In den behandelten Ratten wurde eine Reduzierung der Blutzuckergehalte auf 35% des Grundwerts über eine Dauer von vier Stunden beobachtet, wodurch eine orale Bioverfügbarkeit von ≥ 7% dieser insulinbeladenen Nanopartikel erhalten wurde.

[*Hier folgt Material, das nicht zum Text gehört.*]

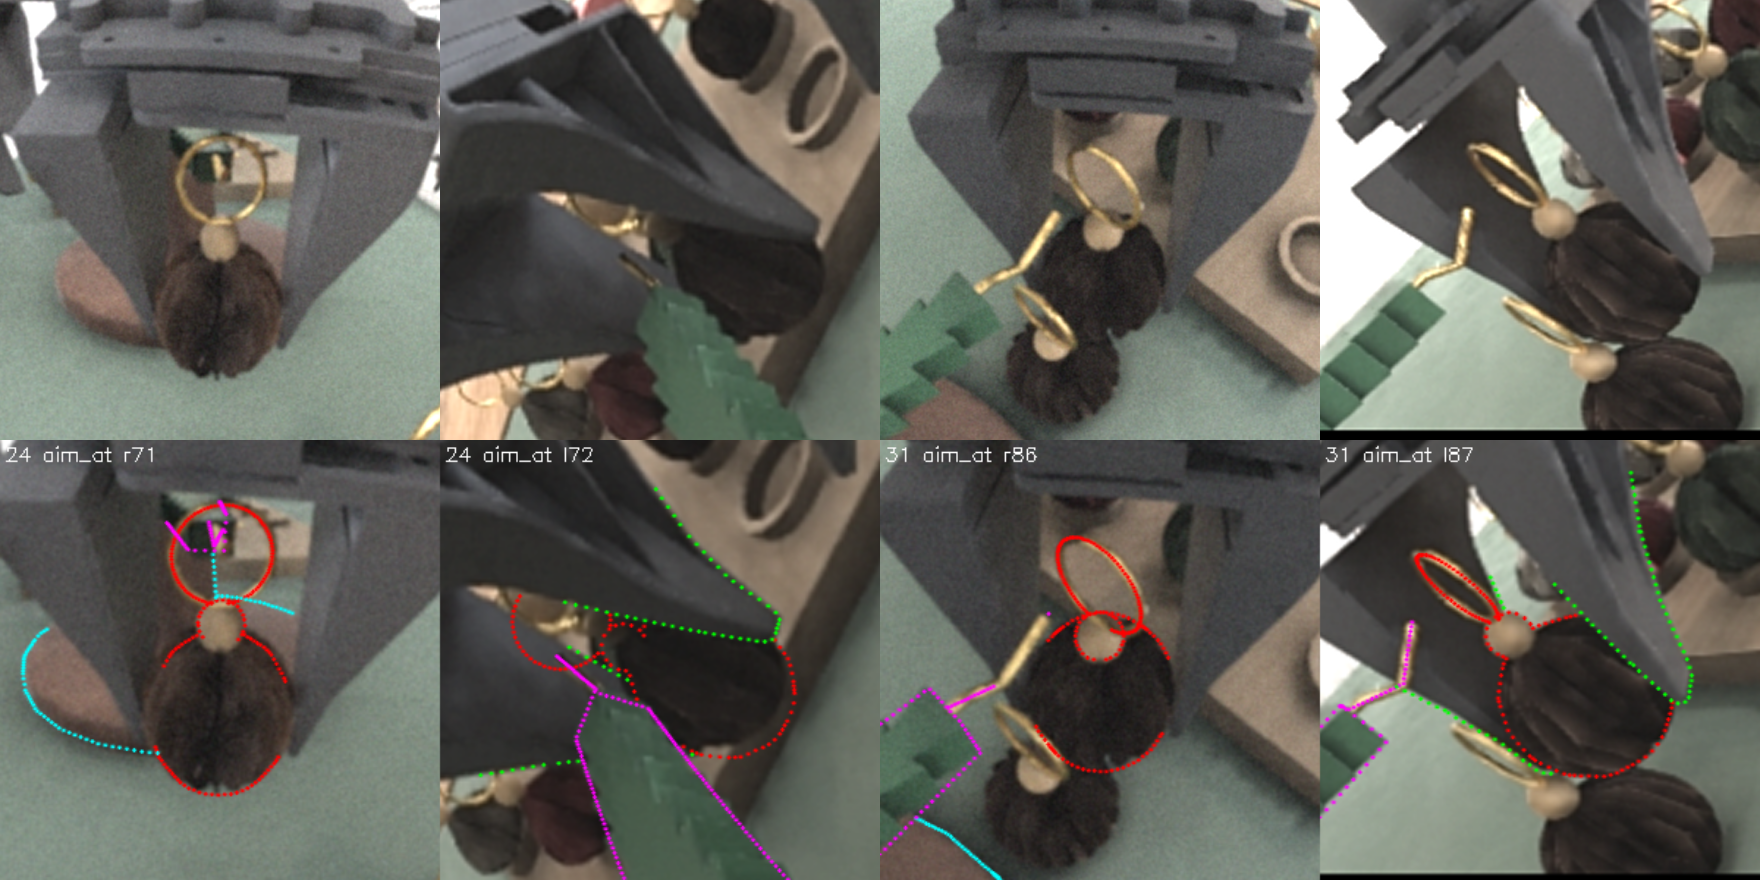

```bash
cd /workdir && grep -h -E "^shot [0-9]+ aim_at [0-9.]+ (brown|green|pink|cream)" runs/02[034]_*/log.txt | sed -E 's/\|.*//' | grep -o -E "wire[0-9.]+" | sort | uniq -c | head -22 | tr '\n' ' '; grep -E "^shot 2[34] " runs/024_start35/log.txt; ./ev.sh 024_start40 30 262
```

Diese Ergebnisse zeigen an, dass das Insulin aus bei einem pH-Wert von 2 hergestellten Nanopartikeln (komplexiert an das Polyalkylcyanoacrylat) bioaktiv ist und in kontrollierter, verzögerter Weise freigegeben wird.

Claims

Arzneizubereitung mit kontrollierter Freigabe, umfassend in ein biologisch abbaubares Polyalkylcyanoacrylat-Polymer eingeschlossenes Insulin zur Bildung von Nanopartikeln, wobei das Insulin am Polyalkylcyanoacrylat komplexiert ist.
Arzneizubereitung mit kontrollierter Freigabe nach Anspruch 1, wobei das Polyalkylcyanoacrylat aus n-Butylcyanoacrylat-, Isobutylcyanoacrylat- oder Isohexylcyanoacrylat-Monomeren oder Mischungen davon gebildet ist.
Arzneizubereitung mit kontrollierter Freigabe nach einem der vorhergehenden Ansprüche, wobei die Insulinbeladung zwischen ungefähr 5 % bis 30 % GN des Monomergehalts liegt.
Arzneizubereitung mit kontrollierter Freigabe nach einem der vorhergehenden Ansprüche, umfassend ferner freie insulinbeladene Polyalkylcyanoacrylat-Nanopartikel zur Bildung einer Mischung von polyalkylcyanoacrylatkomplexierten insulinbeladenen Nanopartikeln und freien insulinbeladenen Polyalkylcyanoacrylat-Nanopartikeln.
Arzneizubereitung mit kontrollierter Freigabe nach einem der vorhergehenden Ansprüche, umfassend ferner eine darmlösliche Beschichtung der polyalkylcyanoacrylat-komplexierten insulinbeladenen Nanopartikel zur gezielten Insulinfreigabe im Dünndarm bei oraler Verabreichung.
Arzneizubereitung mit kontrollierter Freigabe nach Anspruch 4 oder 5, umfassend ferner eine darmlösliche Beschichtung der freien insulinbeladenen Poly alkylcyanoacrylat-Nanopartikel zur gezielten Insulinfreigabe im Dünndarm bei oraler Verabreichung.
Arzneizubereitung mit kontrollierter Freigabe nach einem der vorhergehenden Ansprüche, wobei die Zubereitung in Form von Kapseln, Tabletten, Pulvern, Pulvern, die bei Wasserzugabe sprudeln können, oder Suspensionen zubereitet ist.
Arzneizubereitung mit kontrollierter Freigabe nach Anspruch 7, wobei die Zubereitung in Form von Tabletten zubereitet ist und ferner eine darmlösliche Beschichtung auf der Tablette zur gezielten Insulinfreigabe im Dünndarm bei oraler Verabreichung umfasst.
Arzneizubereitung mit kontrollierter Freigabe nach einem der vorhergehenden Ansprüche, die einer oralen Verabreichung angepasst ist.
Arzneizubereitung mit kontrollierter Freigabe nach einem der Ansprüche 1–4 und 7, die einer parenteralen Verabreichung angepasst ist.